惹恼了薛兰兮,季君珩便只能独自一人索然无味的吃着那些清粥小菜。好在用完早膳之后,薛兰兮便又不知从哪儿晃了回来,到了季君珩的病床跟前。
养伤实在是无趣,尤其是季君珩这几日还只能躺着,薛兰兮索性就在旁边支了个软榻,煎茶烹调,顺带陪季君珩聊天。
季君珩身上有伤,有诸多忌口,看着薛兰兮在他身边连吃带喝的虽然有些怨念,却也又觉得幸福。两人成婚这么久,还是第一次坐在一起不为别的,只为了打发时间。
因为担心茶水解了季君珩的药性,所以薛兰兮便只给他喝白水,季君珩因了失血过多,时常口渴,却又不想喝白水,闹了两次之后,薛兰兮索性抓了一把糖放了进去。
这下,白水有了滋味儿,季君珩便也不闹了。
便是闹,也闹不了多长时候。季君珩此番失血严重,除了需要喝水,还会随时都睡了过去。季君珩睡了过去,薛兰兮便靠在梨花软榻上慢悠悠的品茶,顺带等着季君珩重新醒来。
一日日的过去,等季君珩终于不会随时睡了过去之后,也终于获准可以下床走动。

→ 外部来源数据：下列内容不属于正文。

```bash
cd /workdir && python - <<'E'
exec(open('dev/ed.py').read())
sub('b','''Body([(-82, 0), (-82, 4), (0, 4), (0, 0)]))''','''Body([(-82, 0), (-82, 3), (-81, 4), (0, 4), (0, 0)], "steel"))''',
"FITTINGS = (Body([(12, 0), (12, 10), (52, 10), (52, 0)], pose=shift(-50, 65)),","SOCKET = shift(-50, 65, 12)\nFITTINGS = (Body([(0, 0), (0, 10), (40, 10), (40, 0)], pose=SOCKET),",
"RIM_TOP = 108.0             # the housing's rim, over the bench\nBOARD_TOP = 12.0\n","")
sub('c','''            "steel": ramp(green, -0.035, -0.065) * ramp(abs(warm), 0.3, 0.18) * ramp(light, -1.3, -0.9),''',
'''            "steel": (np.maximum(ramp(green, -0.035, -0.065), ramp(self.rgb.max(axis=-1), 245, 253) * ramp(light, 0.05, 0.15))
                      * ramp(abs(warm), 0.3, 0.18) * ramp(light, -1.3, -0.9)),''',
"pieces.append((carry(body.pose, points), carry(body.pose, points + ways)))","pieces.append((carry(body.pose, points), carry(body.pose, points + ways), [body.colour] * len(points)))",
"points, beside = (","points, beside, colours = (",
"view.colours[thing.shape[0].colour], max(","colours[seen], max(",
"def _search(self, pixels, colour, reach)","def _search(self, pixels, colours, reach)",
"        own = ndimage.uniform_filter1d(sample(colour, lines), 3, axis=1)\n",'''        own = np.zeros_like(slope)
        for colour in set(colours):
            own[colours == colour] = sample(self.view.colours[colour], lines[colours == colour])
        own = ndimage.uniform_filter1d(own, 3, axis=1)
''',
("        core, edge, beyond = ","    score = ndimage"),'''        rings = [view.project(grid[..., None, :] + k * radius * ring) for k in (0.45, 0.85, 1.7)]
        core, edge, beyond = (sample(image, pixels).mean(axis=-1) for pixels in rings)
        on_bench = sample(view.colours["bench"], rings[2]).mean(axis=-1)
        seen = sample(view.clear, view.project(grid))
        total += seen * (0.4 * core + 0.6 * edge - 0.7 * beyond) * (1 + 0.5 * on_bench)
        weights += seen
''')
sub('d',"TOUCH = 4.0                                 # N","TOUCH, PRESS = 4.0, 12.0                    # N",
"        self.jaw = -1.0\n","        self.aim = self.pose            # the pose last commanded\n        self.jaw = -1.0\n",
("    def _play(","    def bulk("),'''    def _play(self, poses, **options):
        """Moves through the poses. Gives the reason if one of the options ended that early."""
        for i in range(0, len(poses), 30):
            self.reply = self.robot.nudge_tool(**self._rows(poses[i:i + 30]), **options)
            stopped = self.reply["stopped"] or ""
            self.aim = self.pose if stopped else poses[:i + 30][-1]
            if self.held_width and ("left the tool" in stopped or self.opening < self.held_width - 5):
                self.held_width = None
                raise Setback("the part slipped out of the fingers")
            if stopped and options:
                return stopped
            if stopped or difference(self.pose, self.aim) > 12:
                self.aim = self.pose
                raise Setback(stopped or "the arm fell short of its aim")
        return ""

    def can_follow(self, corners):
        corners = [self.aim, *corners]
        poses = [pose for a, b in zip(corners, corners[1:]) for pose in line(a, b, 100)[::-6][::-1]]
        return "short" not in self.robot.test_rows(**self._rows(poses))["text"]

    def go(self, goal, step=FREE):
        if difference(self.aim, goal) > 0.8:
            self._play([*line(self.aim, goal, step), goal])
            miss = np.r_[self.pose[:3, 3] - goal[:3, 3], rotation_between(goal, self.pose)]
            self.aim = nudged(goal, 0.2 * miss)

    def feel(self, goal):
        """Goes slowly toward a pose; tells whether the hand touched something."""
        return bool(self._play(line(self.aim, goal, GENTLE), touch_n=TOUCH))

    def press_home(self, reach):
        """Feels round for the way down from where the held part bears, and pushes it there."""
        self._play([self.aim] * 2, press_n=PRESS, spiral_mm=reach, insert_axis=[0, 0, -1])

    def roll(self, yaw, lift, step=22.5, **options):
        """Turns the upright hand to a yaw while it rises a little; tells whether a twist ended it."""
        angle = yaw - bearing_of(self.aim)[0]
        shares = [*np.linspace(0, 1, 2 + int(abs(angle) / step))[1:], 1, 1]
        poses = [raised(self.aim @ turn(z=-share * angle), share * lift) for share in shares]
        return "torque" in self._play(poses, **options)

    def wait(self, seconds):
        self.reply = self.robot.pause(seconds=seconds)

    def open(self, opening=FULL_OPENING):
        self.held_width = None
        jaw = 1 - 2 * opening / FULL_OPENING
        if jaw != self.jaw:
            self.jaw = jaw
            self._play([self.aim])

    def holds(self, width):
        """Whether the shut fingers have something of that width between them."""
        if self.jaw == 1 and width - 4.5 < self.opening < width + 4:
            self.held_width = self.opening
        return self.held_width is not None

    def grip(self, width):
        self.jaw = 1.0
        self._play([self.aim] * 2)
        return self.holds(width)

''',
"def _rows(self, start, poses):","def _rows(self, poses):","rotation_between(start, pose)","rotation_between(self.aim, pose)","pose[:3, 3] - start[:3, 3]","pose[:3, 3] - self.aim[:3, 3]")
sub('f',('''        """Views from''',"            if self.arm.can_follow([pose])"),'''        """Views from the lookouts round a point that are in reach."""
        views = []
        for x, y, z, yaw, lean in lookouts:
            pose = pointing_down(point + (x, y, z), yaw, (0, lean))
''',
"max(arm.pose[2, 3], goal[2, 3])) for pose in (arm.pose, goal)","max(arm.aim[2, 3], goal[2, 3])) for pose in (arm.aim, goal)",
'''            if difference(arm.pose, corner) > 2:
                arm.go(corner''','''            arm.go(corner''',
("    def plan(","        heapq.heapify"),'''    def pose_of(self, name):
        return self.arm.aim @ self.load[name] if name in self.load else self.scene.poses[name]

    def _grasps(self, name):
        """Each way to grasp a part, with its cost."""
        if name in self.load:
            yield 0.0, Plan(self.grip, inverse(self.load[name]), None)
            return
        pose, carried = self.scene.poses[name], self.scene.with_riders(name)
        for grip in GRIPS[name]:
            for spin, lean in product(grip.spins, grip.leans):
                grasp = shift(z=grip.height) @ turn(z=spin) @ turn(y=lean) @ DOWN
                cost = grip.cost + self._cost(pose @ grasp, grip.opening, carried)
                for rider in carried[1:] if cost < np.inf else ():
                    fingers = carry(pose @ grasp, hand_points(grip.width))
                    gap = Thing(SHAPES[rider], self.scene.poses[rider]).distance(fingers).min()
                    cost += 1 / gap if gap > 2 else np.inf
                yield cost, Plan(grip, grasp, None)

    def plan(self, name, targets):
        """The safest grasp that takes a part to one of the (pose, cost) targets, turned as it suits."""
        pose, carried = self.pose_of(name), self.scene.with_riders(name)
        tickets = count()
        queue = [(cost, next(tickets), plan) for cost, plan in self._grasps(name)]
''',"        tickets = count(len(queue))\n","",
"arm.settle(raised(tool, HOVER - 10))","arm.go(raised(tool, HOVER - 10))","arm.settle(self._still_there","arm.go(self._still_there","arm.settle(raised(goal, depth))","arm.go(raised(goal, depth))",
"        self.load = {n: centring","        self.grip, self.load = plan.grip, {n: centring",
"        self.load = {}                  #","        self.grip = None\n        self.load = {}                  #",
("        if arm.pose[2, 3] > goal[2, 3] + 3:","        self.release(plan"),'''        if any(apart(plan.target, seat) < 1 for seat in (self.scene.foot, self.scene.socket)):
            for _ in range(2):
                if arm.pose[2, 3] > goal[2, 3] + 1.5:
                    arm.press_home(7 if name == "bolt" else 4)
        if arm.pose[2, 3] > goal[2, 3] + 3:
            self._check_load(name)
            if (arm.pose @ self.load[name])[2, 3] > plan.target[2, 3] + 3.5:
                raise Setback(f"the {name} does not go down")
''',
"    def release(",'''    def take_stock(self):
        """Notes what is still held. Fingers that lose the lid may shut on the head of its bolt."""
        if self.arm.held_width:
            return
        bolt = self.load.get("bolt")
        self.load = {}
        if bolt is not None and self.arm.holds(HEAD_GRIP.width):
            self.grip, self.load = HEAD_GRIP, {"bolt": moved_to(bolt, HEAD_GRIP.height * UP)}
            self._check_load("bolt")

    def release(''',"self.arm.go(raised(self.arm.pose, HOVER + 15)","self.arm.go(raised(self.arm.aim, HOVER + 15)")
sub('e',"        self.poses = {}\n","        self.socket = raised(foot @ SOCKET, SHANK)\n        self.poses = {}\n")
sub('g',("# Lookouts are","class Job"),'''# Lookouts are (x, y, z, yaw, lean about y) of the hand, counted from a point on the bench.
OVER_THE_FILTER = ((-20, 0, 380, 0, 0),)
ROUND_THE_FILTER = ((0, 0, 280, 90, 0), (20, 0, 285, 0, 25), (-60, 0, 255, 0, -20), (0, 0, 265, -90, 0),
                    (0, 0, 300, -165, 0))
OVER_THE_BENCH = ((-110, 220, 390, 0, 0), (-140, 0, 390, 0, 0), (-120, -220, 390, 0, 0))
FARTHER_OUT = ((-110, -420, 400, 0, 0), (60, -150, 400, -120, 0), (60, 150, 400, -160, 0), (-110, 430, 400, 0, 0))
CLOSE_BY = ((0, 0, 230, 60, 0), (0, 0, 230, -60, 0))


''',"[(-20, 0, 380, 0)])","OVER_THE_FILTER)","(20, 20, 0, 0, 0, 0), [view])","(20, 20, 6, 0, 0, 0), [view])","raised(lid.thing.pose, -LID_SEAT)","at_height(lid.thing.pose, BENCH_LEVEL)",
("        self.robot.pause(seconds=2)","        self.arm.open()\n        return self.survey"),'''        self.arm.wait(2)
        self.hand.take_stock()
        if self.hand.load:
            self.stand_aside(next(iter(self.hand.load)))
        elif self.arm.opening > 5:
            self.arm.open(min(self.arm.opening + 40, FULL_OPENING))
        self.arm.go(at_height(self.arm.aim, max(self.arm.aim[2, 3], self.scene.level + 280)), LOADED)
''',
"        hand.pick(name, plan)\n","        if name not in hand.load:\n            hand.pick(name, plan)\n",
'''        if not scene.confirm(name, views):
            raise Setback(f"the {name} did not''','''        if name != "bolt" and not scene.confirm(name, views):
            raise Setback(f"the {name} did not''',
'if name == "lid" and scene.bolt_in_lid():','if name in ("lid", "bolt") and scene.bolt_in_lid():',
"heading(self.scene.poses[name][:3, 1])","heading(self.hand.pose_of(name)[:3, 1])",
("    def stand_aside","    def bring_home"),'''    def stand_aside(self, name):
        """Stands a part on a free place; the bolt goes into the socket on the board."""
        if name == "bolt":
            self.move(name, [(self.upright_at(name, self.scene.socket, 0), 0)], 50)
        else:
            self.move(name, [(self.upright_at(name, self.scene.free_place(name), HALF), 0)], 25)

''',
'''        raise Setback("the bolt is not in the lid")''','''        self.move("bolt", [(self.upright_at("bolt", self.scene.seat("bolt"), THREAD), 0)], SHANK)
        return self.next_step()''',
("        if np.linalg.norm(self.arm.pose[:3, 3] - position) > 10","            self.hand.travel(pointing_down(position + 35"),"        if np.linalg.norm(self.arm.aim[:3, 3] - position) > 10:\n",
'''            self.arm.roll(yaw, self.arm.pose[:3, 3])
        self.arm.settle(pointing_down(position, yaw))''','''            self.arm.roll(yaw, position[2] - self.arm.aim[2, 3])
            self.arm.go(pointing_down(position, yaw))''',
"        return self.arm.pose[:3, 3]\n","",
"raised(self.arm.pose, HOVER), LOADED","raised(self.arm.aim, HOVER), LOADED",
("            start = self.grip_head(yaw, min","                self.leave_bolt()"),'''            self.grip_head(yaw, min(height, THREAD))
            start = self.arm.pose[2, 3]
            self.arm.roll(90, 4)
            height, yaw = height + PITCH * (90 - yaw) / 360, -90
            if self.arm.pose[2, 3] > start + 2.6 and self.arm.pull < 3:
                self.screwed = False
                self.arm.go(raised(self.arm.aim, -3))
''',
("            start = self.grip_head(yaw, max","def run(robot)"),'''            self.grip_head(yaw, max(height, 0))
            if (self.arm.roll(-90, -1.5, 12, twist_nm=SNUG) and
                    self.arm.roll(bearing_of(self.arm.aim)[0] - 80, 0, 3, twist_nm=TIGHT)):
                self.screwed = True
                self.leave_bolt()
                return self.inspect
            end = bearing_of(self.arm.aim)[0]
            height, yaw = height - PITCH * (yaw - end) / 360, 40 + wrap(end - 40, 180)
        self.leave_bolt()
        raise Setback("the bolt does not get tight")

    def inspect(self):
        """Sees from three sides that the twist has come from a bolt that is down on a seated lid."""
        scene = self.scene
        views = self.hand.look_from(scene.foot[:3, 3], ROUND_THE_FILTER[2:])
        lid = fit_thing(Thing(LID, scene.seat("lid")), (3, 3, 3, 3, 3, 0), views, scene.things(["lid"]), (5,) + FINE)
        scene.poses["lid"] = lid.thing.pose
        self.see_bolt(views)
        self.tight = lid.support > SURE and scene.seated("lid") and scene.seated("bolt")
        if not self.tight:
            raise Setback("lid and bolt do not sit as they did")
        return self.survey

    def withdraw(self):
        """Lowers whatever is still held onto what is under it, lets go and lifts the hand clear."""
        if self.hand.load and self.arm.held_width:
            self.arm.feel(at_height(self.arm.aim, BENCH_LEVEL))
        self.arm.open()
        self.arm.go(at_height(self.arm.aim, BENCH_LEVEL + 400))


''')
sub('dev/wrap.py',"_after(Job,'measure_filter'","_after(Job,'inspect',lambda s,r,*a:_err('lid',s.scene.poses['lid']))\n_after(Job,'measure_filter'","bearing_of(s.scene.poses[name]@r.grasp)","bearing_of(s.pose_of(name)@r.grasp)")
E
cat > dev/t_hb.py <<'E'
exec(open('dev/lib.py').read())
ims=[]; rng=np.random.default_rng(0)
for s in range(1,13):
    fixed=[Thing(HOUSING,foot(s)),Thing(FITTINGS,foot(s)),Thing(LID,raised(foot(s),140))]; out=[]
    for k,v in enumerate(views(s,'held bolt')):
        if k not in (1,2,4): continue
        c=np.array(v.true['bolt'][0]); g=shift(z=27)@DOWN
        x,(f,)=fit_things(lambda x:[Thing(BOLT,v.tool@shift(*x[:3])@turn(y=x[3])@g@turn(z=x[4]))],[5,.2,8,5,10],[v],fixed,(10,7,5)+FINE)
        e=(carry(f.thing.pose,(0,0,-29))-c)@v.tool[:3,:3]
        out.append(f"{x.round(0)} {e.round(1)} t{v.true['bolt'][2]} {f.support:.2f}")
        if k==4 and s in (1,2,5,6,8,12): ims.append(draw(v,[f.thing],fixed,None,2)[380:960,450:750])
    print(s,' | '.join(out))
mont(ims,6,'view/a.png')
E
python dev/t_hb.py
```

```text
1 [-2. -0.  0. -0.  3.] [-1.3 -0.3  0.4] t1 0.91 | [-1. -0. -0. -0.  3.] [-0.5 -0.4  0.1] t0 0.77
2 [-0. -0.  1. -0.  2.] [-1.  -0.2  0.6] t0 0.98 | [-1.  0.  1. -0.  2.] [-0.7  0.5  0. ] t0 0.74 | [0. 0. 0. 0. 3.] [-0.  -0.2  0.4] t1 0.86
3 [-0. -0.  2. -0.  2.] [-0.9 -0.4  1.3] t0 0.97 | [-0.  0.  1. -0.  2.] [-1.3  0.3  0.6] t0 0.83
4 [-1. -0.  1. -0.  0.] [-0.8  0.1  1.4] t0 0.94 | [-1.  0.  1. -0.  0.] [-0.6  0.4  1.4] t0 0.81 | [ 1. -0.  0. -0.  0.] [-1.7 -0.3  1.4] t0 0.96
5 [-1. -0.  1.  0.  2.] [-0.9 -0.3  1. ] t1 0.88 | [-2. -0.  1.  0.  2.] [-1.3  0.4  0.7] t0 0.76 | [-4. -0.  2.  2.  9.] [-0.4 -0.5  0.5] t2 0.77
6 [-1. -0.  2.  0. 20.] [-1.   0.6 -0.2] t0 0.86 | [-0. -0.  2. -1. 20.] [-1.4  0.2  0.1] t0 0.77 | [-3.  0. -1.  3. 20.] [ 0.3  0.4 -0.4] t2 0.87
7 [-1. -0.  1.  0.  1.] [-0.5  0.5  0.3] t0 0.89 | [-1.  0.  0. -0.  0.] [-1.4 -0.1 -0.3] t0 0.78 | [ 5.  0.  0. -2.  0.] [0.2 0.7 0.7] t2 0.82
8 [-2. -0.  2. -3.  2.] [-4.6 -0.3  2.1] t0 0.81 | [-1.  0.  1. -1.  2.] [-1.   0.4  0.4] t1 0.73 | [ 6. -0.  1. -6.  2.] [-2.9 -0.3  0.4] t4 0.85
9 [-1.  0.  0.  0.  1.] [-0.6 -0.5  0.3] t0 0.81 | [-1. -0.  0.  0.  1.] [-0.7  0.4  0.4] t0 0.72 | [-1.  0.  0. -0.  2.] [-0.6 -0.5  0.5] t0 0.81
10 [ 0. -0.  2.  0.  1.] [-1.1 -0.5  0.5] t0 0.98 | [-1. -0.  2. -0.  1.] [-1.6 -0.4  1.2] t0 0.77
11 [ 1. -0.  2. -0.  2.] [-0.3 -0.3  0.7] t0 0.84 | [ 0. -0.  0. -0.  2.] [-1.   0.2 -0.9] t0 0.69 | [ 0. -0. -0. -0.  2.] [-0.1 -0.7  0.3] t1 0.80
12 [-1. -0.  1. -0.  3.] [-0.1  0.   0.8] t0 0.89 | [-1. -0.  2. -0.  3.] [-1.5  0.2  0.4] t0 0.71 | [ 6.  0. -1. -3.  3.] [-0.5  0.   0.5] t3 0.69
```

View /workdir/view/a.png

也赶巧了,今儿个天气晴爽,薛兰兮看着闷了好些天的屋子,索性扶着季君珩到了廊下的软榻上歇息,然后让人开了窗户通通风,散了屋里的药气。
就在这时,季宵沉着脸从外面进来,看到薛兰兮和季君珩在一起说话,连忙快步走了过来问道:“侯爷怎么出来了?如今还有些冷,您还是回去歇着吧。”
“不碍事,这里太阳晒的到,也没什么风,挺暖和的。怎么,可是有事要奏报?”季君珩摆了摆手,靠在软榻上看季宵,“是刺客的事情,还是军营的事情?”

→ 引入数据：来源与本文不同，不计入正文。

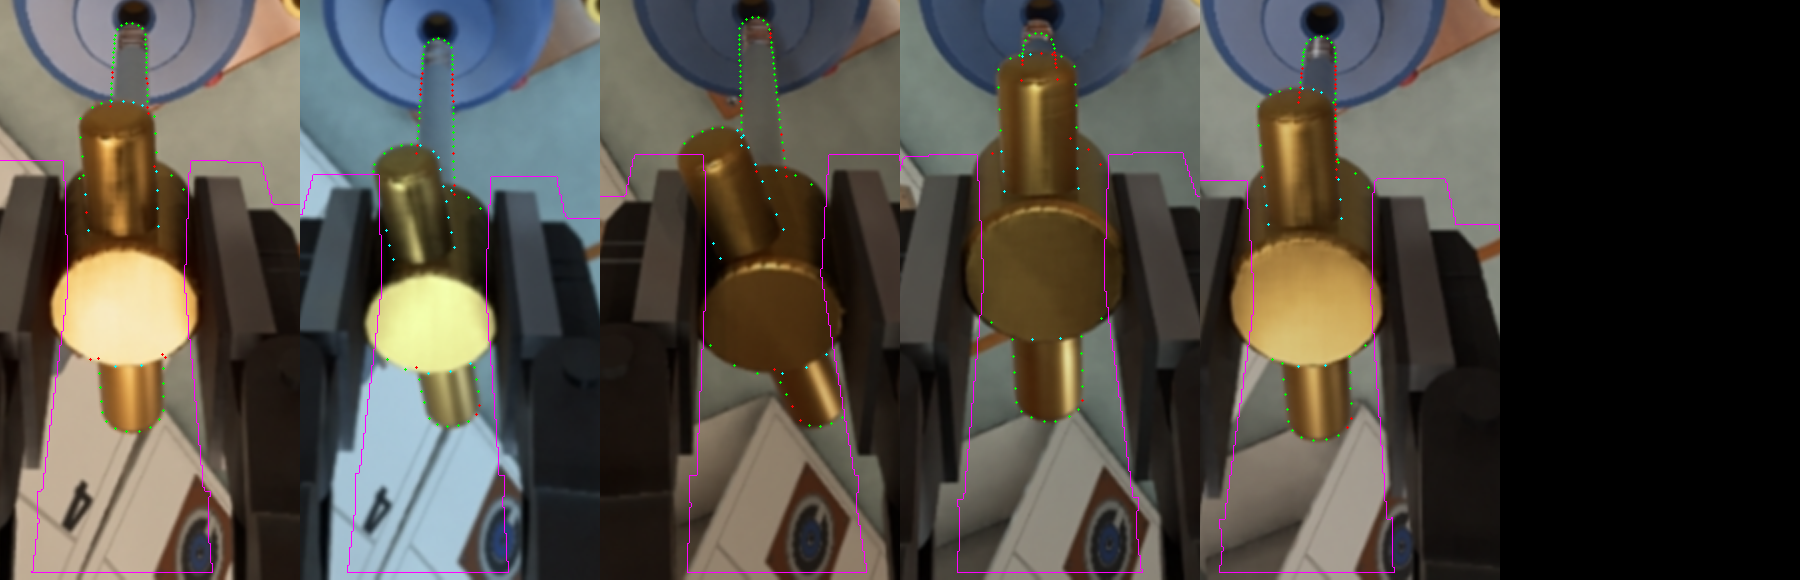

“回侯爷,是刺客的事情。侯爷受伤之后,军营的事情暂时由定北王打理,您可以安心养伤。属下这几日跑了几次九门司,审讯了那些刺客之后得了些口供,侯爷可要看看?”季宵从怀里拿了一些纸出来,没有交给季君珩,而是给了薛兰兮,“侯爷如今行动不便,还是我说了吧。”
“我们审问了这么些天,发现这些刺客似乎不是一帮人。伤了侯爷的那个魁梧大汉说自己是雇来的,还有几个活口说自己是豫王派来的,除了这些,我们还发现了娴玳郡主的死士。”
“京中有这么些人想让我死?”薛兰兮疑惑,顺带问了一句,“跟靖国公府没关系么?”
“这个暂时没有线索,不能强行安插上去。”季宵摇了摇头,看着薛兰兮说道,“只怕是把侯爷也给算上了。”
“季宵说的没错,只怕也把我给安排上了。”季君珩点了点头,回头看着薛兰兮说道,“京城中谁人不知道卫陵侯疼媳妇,刺杀之地距离宫门并没有多远,派个人过去传话,不过一会儿的功夫我就能到。”
“可是这些人选的点也太巧合了些,统一到了一个地方,难道不怕打架么?”薛兰兮觉得不可思议,那日这么些人想要他们的性命,居然没有事先打起来。
“这个还真没,这些人的口供之中有一个统一的地方就是,都是接到授意将这件事推到靖国公府上去。”季宵摇头,说了重要的一点。
“原来如此,容王的刺客只有一个人,打不过那么多人便也不动手。豫王怕是早就知道我在查鸣凤楼的底细,所以就索性添一把火。至于娴玳郡主,并不在乎谁来背锅,只要出气就行。”薛兰兮了然的点了点头,瞬间明白为何那天那个魁梧大汉是最后一个出来的了。
只是,豫王的下手目标只怕是薛兰兮。
豫王向来都是想要笼络季君珩的,如今就算是定北王回来了,也不会想放过季君珩这个筹码。反倒是薛兰兮,先前楚贺不知道豫王多番受阻是因为什么,现在怕是回过味来,早就一清二楚了。之所以以前不下手,怕是没机会而已。
以楚贺的能力,不会想不到借刀杀人这个法子。
所以,豫王府的人是混在了娴玳郡主的刺杀队伍里面。
好这么一场乱斗,还真的是差点就得手。
“侯爷,咱们要还回去么?”季宵问道。
“先不着急,先把定北王的事情处理了再说。”季君珩摆摆手,并不着急报仇,“容王准备的东西替换完了么?”
“这……”季宵犹豫的看了一眼薛兰兮,不知该不该说。